On Saturday night information was given at the Police Station, that four mounted and armed bushrangers were committing the most daring depredations on the St. Kilda and Brighton road. About five o’clock in the evening, Mr and Mrs Bawtree were stopped, bailed up, and robbed, and upwards of fifteen other persons were also stopped that evening by the same gang.
The above newspaper excerpt from The Argus describes a robbery by bushrangers in Melbourne in 1852. Up to twenty people were held captive for several hours before the offenders escaped with their loot. The English artist William Strutt (1825-1915), who was living in Melbourne, transcribed the article and in his unpublished autobiography described the incident as one of the ‘most daring robberies ever attempted in Victoria’. He also detailed other acts of ‘villainy’ committed in the colony, saying ‘it is clear there were elements of disorder which needed putting down with a strong hand’. Decades later in 1887, Strutt painted a large narrative work based on the incident, Bushrangers, Victoria, Australia 1852. The painting and its preparatory sketches record Strutt’s thoughts on what was at stake if these ‘elements’ remained unchecked, while also revealing his experimentation with characterisation and composition.
The preparatory sketches for Bushrangers demonstrate the systematic and thorough approach to building pictures that Strutt learnt from his training in Paris, where he attended the École des Beaux-Arts. The French Academy promoted a hierarchy of genres in which history painting – large, dramatic canvases of narrative scenes – were considered the highest form of art. Its house style at the time was the juste milieu (middle way), a conservative compromise between the restraint and rigour of Neoclassicism and the emotional charge of Romanticism. After seven years in the academic system, Strutt emerged as a superb draughtsman and renderer of the human figure, with an ability to compose complex narrative works in the classical style.
After a modest start to his career, Strutt decided to ‘plunge into the unknown’, and in 1849 set out for Australia. Strutt harboured ambitions to paint large history paintings on Australian subjects, but his main line of work was portraiture. His skills as a figure painter set him apart from his colonial contemporaries and he was arguably the most accomplished portraitist working in Australia at the time. He also actively participated in the Melbourne art world and, with other denizens of
the emerging scene, reformed the Victorian Society of Fine Arts in 1856. In 1862, Strutt returned to England and never came back to the Antipodes. He continued to paint Australian subjects, producing the large narrative works which have become his most famous paintings: Black Thursday, February 6th, 1851 (1864), The burial of Burke (1911) and Bushrangers.

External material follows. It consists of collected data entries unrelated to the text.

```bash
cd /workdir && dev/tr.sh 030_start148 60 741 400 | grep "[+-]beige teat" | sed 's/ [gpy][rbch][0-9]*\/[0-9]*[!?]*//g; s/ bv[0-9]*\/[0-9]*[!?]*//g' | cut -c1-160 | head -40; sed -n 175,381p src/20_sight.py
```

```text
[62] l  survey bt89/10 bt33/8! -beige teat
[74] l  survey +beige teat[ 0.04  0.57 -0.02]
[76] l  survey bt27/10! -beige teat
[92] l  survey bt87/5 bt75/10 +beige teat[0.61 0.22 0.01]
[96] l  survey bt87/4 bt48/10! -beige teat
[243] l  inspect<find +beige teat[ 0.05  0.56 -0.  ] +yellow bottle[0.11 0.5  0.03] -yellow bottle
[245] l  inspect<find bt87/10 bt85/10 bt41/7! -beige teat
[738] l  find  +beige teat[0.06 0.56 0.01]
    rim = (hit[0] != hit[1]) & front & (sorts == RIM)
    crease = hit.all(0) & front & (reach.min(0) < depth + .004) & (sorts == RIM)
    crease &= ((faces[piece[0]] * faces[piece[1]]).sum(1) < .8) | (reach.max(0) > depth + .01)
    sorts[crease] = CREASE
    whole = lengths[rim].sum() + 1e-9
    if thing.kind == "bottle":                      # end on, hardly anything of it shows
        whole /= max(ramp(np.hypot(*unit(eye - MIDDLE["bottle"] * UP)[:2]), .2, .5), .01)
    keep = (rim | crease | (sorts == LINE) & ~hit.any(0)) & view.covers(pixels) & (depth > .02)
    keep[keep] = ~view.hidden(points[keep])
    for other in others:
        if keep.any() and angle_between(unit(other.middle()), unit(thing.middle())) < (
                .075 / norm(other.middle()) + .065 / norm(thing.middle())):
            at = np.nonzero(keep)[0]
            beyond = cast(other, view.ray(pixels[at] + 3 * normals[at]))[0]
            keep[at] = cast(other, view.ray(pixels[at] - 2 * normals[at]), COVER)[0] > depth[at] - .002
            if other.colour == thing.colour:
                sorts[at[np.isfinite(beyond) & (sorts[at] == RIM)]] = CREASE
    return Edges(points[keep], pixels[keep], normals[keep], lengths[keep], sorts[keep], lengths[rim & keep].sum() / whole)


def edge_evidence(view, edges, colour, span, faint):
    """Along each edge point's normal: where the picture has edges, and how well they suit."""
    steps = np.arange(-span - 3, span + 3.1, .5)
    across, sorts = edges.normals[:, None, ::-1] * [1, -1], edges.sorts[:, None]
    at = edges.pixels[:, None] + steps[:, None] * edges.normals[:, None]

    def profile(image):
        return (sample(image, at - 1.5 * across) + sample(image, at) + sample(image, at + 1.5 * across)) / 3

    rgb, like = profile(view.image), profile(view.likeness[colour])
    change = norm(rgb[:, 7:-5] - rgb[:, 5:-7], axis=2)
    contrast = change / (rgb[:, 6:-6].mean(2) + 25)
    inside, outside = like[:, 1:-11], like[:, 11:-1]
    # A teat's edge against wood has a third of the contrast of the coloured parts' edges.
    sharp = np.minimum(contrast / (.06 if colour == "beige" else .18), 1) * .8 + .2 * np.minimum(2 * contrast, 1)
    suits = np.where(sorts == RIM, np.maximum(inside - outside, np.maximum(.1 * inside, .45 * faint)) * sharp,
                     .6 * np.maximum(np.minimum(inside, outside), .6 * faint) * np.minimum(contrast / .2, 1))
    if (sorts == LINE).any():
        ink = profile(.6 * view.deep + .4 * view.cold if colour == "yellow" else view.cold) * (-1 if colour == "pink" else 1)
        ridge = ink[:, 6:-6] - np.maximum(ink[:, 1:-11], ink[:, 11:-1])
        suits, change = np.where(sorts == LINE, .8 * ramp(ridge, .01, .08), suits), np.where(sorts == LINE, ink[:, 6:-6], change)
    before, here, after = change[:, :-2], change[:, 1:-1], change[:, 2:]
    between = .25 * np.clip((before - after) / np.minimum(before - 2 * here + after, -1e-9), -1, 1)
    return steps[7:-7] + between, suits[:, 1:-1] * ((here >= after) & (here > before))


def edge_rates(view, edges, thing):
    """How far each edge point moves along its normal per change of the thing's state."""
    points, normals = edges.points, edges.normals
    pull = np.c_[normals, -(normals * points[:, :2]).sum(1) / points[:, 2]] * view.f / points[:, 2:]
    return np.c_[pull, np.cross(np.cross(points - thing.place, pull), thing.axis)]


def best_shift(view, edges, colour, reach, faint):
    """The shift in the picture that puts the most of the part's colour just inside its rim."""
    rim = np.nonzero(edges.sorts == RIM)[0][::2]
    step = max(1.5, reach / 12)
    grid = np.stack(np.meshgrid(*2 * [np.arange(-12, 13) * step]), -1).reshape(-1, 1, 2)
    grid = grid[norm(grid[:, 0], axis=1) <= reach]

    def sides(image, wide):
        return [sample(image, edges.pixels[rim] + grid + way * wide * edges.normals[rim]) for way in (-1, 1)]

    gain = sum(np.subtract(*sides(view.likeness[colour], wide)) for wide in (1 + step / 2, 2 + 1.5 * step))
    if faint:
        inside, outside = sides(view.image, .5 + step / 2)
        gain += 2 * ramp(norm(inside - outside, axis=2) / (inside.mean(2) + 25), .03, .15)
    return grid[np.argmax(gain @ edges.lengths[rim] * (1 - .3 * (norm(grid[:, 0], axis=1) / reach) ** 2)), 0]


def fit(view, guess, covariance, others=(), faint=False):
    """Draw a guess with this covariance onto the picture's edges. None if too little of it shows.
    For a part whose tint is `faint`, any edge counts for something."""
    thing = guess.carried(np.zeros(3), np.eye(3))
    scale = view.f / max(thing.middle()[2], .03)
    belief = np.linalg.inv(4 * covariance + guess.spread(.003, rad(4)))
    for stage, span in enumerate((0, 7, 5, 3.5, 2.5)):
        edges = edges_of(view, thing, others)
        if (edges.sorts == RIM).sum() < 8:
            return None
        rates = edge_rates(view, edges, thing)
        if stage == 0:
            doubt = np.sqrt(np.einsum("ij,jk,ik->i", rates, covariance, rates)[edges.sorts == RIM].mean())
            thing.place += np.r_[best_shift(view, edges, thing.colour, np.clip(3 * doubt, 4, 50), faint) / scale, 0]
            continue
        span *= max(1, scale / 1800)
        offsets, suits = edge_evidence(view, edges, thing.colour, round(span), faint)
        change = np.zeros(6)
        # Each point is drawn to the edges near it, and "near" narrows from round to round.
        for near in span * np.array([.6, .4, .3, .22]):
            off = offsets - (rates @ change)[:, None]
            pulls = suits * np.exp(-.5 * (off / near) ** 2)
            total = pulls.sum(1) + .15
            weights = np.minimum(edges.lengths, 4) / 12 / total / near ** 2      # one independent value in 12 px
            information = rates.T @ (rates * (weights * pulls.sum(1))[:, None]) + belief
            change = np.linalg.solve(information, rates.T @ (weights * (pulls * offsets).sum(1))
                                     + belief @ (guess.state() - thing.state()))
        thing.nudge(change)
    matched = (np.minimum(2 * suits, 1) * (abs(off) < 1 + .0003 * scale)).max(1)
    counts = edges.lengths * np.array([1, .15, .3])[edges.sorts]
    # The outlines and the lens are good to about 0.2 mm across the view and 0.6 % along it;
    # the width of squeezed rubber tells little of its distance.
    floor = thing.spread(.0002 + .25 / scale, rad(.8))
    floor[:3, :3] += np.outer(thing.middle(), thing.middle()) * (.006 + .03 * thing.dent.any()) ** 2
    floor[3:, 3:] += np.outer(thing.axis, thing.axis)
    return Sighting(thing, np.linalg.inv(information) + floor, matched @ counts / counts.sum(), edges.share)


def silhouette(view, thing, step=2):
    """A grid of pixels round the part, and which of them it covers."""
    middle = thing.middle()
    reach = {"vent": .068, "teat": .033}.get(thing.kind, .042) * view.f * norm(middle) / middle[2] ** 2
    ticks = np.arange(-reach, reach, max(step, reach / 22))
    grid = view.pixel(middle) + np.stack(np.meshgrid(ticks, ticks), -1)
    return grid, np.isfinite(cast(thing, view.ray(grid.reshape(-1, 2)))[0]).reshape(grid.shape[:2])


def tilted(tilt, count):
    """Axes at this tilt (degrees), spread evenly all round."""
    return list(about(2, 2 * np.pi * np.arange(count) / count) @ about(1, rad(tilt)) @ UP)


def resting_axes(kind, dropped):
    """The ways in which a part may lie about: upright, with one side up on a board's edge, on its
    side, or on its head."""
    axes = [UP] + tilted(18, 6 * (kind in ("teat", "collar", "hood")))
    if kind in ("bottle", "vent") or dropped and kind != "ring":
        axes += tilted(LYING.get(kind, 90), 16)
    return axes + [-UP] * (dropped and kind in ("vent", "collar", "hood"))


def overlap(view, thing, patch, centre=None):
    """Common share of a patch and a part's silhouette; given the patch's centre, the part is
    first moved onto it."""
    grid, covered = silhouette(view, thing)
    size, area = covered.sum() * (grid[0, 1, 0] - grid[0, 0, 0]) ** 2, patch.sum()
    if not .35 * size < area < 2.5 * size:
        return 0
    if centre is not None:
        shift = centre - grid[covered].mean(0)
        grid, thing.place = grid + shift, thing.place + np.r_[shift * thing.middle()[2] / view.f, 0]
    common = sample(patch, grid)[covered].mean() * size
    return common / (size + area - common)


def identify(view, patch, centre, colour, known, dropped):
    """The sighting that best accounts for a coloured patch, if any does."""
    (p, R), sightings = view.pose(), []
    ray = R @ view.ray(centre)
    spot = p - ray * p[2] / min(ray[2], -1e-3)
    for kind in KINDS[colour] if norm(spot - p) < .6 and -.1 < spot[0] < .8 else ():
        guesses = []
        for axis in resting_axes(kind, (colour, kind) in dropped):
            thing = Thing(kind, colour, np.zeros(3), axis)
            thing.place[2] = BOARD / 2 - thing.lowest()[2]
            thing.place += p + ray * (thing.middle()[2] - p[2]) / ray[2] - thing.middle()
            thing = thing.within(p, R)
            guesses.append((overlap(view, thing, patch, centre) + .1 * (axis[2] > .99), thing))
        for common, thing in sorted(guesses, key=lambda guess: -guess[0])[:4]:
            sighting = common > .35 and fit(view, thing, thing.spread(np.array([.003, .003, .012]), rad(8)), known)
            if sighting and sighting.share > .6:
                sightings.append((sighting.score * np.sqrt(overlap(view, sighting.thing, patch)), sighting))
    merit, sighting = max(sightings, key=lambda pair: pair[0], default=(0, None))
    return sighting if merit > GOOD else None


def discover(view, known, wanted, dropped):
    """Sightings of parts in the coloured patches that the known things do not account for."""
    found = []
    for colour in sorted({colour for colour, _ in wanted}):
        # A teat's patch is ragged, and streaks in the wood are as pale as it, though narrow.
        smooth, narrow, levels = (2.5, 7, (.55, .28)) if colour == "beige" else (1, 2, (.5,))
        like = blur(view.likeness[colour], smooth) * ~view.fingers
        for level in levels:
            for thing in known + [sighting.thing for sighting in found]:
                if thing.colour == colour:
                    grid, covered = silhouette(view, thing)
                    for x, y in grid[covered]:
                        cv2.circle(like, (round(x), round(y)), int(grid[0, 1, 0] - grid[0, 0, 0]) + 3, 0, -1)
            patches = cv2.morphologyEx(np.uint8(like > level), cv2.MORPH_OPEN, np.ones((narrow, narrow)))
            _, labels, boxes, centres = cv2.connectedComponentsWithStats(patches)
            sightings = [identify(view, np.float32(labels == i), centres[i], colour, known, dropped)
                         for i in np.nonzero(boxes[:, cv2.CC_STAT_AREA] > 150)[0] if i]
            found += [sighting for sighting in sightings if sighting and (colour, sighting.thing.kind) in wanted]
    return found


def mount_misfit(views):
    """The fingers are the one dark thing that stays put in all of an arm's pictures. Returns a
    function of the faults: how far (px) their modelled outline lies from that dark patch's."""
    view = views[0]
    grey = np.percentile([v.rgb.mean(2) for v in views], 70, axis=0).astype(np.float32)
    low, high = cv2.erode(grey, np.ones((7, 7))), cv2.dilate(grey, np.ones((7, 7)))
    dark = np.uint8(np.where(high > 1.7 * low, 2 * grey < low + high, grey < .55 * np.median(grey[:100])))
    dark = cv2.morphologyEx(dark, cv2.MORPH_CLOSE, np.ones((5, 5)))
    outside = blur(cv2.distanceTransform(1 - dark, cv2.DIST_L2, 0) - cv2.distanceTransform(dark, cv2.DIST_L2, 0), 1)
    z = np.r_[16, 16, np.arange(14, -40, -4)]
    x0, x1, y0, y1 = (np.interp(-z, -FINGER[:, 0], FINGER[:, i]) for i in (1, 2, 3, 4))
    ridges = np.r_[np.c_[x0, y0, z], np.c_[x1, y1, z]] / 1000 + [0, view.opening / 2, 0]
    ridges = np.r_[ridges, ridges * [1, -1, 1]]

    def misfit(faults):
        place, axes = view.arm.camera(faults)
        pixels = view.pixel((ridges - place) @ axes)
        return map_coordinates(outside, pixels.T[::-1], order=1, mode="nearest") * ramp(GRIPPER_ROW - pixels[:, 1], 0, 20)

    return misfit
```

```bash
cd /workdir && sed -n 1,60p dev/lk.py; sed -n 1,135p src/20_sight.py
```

Strutt worked for six months on Bushrangers and his approach was methodical. He referred to his transcriptions of newspaper articles and costumes he had brought over from Australia, ‘the very ones worn by the colonists at the time’. The preparatory sketches provide valuable insight into how Strutt composed the picture. There are rapid outline sketches, which experiment with poses and compositional elements, and there are meticulous sketches of models and props where he obsessively perfects the clasp of a pair of hands or the crease in a pair of trousers. The sketches demonstrate Strutt’s talent for drawing the human figure and eye for detail. They also reveal how he experimented with narrative elements and characterisation, particularly with the central figures – the bushranger in the red shirt and Mrs Bawtree, the only woman in the painting. The other bushrangers are uncomplicated criminals, fixated on the cash, while the male victims are an inventory of colonial character types: the lawyer, the businessman, the vicar, the vagrant, the tradesman, the gambler. Mrs Bawtree is more than a type; she possibly represents, as art historian Chris McAuliffe has said, ‘the maiden Victoria … torn between the stability of good government and the perils of bad’.
The effectiveness of this reading depends in part on her proximity to the central villain, and the sketches show that Strutt played with the spatial relationship between these two figures and the characterisation of the bushranger. In one sketch, he separates them and has the bushranger point his rifle at the Bawtrees. In another, his face is slightly revealed as a handsome, mustachioed highwayman, a more attractive and seductive outlaw than his companions. However, in the final product Strutt pushed villain and victim closer together so the bushranger invades the space of Mrs Bawtree, and his face is now cast in shadow. Mrs Bawtree’s (and our) relationship with this figure is ambivalent and uncertain. It would appear at this point that the future of the young Victorian colony is in the balance. Which way will she go?
The painting and the preparatory sketches appeared in the exhibition Heroes and Villains: Strutt’s Australia which was displayed at the National Library in 2015 and will travel to the State Library of Victoria in July 2016.